Por: Antonio León
Nunca se había visto tal tristeza y soledad como la de Jesús, principalmente en la hora del refrigerio escolar, se apartaba de todos, lo hacía en un rincón que estaba un tanto maloliente por la cercanía de los tambos para la basura, ahí se pasaba ocultando su desgracia de no llevar nada para comer ni tampoco alguna moneda para comprar, sus hermanos menores no iban a la escuela, aunque uno ya estaba en edad de ir al preescolar, y que bueno que no lo hicieran, porque entonces se complicaría la asistencia a clases de los tres por el costo del transporte, que era el motivo por el cual Jesús faltaba seguido a la escuela, cuando no había dinero para el pasaje de él y su madre, que era quien lo llevaba al colegio y lo iba a recoger.

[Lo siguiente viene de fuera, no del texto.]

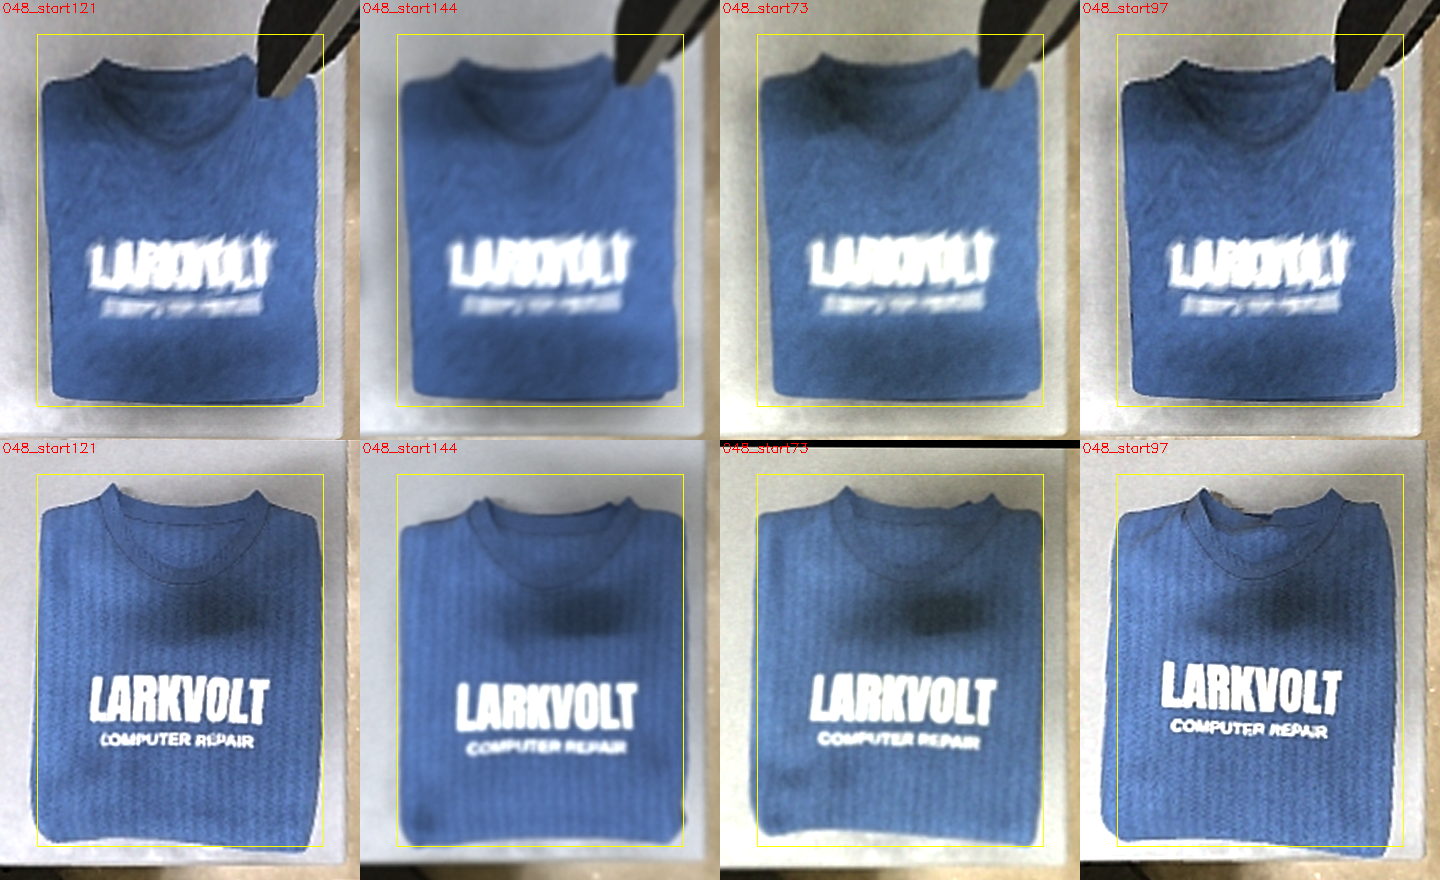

Por lo general se le veía como ausente, a tal grado de que el maestro frecuentemente se colocaba a un costado de él y le hablaba, entonces Jesús reaccionaba como si hubiera estado dormido con los ojos abiertos, y ante su sobresalto, sus compañeros de clase se reían y no pocos se burlaban. Hablaba muy poco, casi siempre con monosílabos: si, no, quién sabe, no sé.
Tenía una imagen pálida y doliente, como su rendimiento escolar, tan bajo que lo canalizaron con el maestro de Educación Especial para descartar deficiencia mental, el especialista encontró que su intelecto era el normal de un alumno promedio, y que era la desnutrición y sus inasistencias lo que lo tenía estancado en un rezago escolar severo. Citaron a sus padres para plantear posibles soluciones, pero les mandaron tres citatorios y nunca aparecieron por la escuela, en lugar de eso, Jesús dejó de asistir a clases.
Ante esta situación, se tomó la determinación de enviar a una trabajadora social para que hiciera la entrevista a los padres en su propio domicilio. La trabajadora social llegó a duras penas donde vivía la familia de Jesús, ya que las calles no tenían su nombre impreso y tampoco el número en cada casa, así que tuvo que transitar más de una hora por calles sin pavimentar, llenas de hoyos y piedras preguntando a personas que parecían salidas de la novela Pedro Páramo, hasta que al fin dio con el domicilio que buscaba.
Cuando una señora casi cadavérica le abrió la puerta, se encontró con un atroz mundo de increíble miseria, un par de ancianos tirados en un petate, quienes de seguro eran los abuelos, y Jesús con sus dos hermanos, con un semblante de desnutrición inverosímil para ella, que nunca antes había visto pobreza igual: una casa de láminas de cartón de una sola pieza, en un rincón unos petates enrollados, al centro una desvencijada mesa con cuatro sillas de lámina, en donde estaban sentados los tres niños en espera de una comida que tal vez no llegaría, al fondo una pequeña estufa oxidada, en otro extremo unas cajas para guardar la ropa y un mueble de madera apolillada a manera de alacena, la cual estaba también a la espera de que se guardara en ella algún producto comestible.
La trabajadora social no hizo el mínimo intento de entrar a la casa, lo que vio le había generado una tristeza y una pesadumbre profundas, observó una especie de seres infrahumanos, como en estado de vida latente, terriblemente vivos, carcomiéndole su estado de confort. La voz de la señora la devolvió a la dramática inmediatez del momento, -¿qué desea?- Ella titubeante sólo atinó a decir con los ojos vidriosos por las lágrimas a punto de brotarle: como Jesús no se ha presentado a clase le traigo su beca. Sacó de su bolsa un billete de doscientos pesos y se lo entregó, inmediatamente se dio la vuelta y apresuró el paso de regreso, apenas si alcanzó a oír a sus espaldas las gracias que le dio la señora, quien alcanzó a escuchar un poco del llanto a medias contenido de la trabajadora social.
Hasta el martes próximo estimado lector.